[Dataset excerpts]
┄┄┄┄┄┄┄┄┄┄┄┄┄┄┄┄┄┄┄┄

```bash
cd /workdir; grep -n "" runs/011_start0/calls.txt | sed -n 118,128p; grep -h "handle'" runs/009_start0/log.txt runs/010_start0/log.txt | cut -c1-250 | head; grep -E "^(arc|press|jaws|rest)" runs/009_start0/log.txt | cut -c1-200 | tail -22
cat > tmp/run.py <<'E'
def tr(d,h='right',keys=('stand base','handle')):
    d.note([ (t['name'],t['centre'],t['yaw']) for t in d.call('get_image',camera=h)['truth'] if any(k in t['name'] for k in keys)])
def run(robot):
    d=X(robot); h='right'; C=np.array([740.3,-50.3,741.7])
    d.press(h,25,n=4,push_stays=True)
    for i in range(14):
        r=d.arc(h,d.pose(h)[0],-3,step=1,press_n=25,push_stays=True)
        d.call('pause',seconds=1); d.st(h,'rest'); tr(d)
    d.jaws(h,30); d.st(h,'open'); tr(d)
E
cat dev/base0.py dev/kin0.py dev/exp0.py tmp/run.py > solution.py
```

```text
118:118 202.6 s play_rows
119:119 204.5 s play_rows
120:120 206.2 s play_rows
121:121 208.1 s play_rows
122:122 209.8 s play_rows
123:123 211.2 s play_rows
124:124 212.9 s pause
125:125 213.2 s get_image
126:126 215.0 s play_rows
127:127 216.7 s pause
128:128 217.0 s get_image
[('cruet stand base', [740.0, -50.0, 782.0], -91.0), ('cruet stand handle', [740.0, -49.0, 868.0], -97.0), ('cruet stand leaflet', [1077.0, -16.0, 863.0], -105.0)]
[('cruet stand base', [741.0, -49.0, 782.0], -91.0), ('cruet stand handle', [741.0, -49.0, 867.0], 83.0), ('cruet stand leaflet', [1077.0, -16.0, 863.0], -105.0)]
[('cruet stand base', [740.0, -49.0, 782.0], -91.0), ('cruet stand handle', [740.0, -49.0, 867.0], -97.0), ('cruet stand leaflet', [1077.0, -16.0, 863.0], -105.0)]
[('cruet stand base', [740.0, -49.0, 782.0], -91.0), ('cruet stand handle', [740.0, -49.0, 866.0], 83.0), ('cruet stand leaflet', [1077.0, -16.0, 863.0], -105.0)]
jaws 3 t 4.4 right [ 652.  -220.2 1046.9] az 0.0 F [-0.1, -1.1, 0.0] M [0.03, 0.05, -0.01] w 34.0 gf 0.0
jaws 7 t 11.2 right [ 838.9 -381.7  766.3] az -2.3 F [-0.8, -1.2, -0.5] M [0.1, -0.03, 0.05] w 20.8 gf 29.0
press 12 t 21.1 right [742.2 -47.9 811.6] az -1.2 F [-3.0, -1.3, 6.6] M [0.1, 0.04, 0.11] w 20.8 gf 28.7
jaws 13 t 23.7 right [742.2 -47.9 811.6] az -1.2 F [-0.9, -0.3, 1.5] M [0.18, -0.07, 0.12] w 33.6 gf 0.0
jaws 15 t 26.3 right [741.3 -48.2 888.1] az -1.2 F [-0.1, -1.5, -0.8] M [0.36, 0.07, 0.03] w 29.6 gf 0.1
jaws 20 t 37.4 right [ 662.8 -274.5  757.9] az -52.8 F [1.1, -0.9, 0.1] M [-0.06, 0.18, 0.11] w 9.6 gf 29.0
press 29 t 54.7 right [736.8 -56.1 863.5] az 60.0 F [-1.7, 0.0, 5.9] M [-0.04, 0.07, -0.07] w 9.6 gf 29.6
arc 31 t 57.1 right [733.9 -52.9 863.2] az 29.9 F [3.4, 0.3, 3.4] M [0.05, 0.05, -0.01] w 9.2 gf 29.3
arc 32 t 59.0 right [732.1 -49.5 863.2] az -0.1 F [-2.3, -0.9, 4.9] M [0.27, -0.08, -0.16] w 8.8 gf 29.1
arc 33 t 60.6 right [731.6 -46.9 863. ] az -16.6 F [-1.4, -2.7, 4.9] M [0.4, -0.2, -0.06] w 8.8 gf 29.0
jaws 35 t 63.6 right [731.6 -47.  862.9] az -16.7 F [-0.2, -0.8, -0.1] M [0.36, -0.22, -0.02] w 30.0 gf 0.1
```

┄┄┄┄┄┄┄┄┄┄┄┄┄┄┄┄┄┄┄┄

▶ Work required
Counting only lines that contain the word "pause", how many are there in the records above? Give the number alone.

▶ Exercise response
3